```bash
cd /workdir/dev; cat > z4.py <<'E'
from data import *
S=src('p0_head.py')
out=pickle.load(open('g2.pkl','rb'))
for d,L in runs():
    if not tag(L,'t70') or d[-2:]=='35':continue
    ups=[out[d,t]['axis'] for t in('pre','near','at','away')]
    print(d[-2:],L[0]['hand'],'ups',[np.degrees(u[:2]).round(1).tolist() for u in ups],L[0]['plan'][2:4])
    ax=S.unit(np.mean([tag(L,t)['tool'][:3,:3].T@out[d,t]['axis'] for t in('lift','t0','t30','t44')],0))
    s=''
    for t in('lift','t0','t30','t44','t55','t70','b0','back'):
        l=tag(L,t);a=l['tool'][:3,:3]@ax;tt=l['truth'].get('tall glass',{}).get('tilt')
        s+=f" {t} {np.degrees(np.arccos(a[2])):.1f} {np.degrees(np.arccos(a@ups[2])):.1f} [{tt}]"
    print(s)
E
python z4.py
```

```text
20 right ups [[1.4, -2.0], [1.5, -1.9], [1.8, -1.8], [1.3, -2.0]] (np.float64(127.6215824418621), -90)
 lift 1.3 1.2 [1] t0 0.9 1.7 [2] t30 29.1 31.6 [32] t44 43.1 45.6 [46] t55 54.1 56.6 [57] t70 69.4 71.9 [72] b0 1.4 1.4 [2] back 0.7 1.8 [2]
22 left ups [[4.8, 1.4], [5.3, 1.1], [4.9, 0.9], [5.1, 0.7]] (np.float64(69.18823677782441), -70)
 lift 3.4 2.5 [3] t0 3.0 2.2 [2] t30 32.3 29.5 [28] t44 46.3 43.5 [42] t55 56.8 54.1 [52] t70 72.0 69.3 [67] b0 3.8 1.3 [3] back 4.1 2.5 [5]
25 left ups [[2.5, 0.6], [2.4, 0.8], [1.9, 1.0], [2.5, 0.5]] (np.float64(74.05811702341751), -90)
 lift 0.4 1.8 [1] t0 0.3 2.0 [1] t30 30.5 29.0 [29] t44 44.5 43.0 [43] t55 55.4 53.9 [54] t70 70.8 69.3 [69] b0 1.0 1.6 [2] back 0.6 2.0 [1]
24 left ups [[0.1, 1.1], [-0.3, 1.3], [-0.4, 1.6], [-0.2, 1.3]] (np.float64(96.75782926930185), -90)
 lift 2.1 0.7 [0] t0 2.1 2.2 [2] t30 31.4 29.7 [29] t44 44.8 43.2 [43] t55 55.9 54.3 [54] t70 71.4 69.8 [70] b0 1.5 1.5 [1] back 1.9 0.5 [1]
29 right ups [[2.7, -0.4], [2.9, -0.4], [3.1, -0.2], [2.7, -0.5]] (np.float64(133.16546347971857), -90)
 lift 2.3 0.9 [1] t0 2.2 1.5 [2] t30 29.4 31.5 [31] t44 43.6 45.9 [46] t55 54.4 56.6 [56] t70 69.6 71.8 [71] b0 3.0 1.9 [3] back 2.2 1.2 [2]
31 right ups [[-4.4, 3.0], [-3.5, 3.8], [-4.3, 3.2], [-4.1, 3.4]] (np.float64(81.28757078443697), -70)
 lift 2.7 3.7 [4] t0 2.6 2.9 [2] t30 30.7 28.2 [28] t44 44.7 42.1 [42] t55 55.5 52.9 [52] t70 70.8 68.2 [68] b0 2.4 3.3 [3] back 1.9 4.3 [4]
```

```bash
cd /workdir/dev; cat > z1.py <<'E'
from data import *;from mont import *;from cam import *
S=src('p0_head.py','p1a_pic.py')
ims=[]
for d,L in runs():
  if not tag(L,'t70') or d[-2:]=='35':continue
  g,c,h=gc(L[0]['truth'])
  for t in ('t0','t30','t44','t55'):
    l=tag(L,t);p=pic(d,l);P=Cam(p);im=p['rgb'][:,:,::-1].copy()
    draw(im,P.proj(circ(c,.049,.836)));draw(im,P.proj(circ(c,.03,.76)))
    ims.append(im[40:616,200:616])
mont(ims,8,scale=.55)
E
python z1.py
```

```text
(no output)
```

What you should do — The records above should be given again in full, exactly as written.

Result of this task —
```bash
cd /workdir/dev; cat > z4.py <<'E'
from data import *
S=src('p0_head.py')
out=pickle.load(open('g2.pkl','rb'))
for d,L in runs():
    if not tag(L,'t70') or d[-2:]=='35':continue
    ups=[out[d,t]['axis'] for t in('pre','near','at','away')]
    print(d[-2:],L[0]['hand'],'ups',[np.degrees(u[:2]).round(1).tolist() for u in ups],L[0]['plan'][2:4])
    ax=S.unit(np.mean([tag(L,t)['tool'][:3,:3].T@out[d,t]['axis'] for t in('lift','t0','t30','t44')],0))
    s=''
    for t in('lift','t0','t30','t44','t55','t70','b0','back'):
        l=tag(L,t);a=l['tool'][:3,:3]@ax;tt=l['truth'].get('tall glass',{}).get('tilt')
        s+=f" {t} {np.degrees(np.arccos(a[2])):.1f} {np.degrees(np.arccos(a@ups[2])):.1f} [{tt}]"
    print(s)
E
python z4.py
```

```text
20 right ups [[1.4, -2.0], [1.5, -1.9], [1.8, -1.8], [1.3, -2.0]] (np.float64(127.6215824418621), -90)
 lift 1.3 1.2 [1] t0 0.9 1.7 [2] t30 29.1 31.6 [32] t44 43.1 45.6 [46] t55 54.1 56.6 [57] t70 69.4 71.9 [72] b0 1.4 1.4 [2] back 0.7 1.8 [2]
22 left ups [[4.8, 1.4], [5.3, 1.1], [4.9, 0.9], [5.1, 0.7]] (np.float64(69.18823677782441), -70)
 lift 3.4 2.5 [3] t0 3.0 2.2 [2] t30 32.3 29.5 [28] t44 46.3 43.5 [42] t55 56.8 54.1 [52] t70 72.0 69.3 [67] b0 3.8 1.3 [3] back 4.1 2.5 [5]
25 left ups [[2.5, 0.6], [2.4, 0.8], [1.9, 1.0], [2.5, 0.5]] (np.float64(74.05811702341751), -90)
 lift 0.4 1.8 [1] t0 0.3 2.0 [1] t30 30.5 29.0 [29] t44 44.5 43.0 [43] t55 55.4 53.9 [54] t70 70.8 69.3 [69] b0 1.0 1.6 [2] back 0.6 2.0 [1]
24 left ups [[0.1, 1.1], [-0.3, 1.3], [-0.4, 1.6], [-0.2, 1.3]] (np.float64(96.75782926930185), -90)
 lift 2.1 0.7 [0] t0 2.1 2.2 [2] t30 31.4 29.7 [29] t44 44.8 43.2 [43] t55 55.9 54.3 [54] t70 71.4 69.8 [70] b0 1.5 1.5 [1] back 1.9 0.5 [1]
29 right ups [[2.7, -0.4], [2.9, -0.4], [3.1, -0.2], [2.7, -0.5]] (np.float64(133.16546347971857), -90)
 lift 2.3 0.9 [1] t0 2.2 1.5 [2] t30 29.4 31.5 [31] t44 43.6 45.9 [46] t55 54.4 56.6 [56] t70 69.6 71.8 [71] b0 3.0 1.9 [3] back 2.2 1.2 [2]
31 right ups [[-4.4, 3.0], [-3.5, 3.8], [-4.3, 3.2], [-4.1, 3.4]] (np.float64(81.28757078443697), -70)
 lift 2.7 3.7 [4] t0 2.6 2.9 [2] t30 30.7 28.2 [28] t44 44.7 42.1 [42] t55 55.5 52.9 [52] t70 70.8 68.2 [68] b0 2.4 3.3 [3] back 1.9 4.3 [4]
```

```bash
cd /workdir/dev; cat > z1.py <<'E'
from data import *;from mont import *;from cam import *
S=src('p0_head.py','p1a_pic.py')
ims=[]
for d,L in runs():
  if not tag(L,'t70') or d[-2:]=='35':continue
  g,c,h=gc(L[0]['truth'])
  for t in ('t0','t30','t44','t55'):
    l=tag(L,t);p=pic(d,l);P=Cam(p);im=p['rgb'][:,:,::-1].copy()
    draw(im,P.proj(circ(c,.049,.836)));draw(im,P.proj(circ(c,.03,.76)))
    ims.append(im[40:616,200:616])
mont(ims,8,scale=.55)
E
python z1.py
```

```text
(no output)
```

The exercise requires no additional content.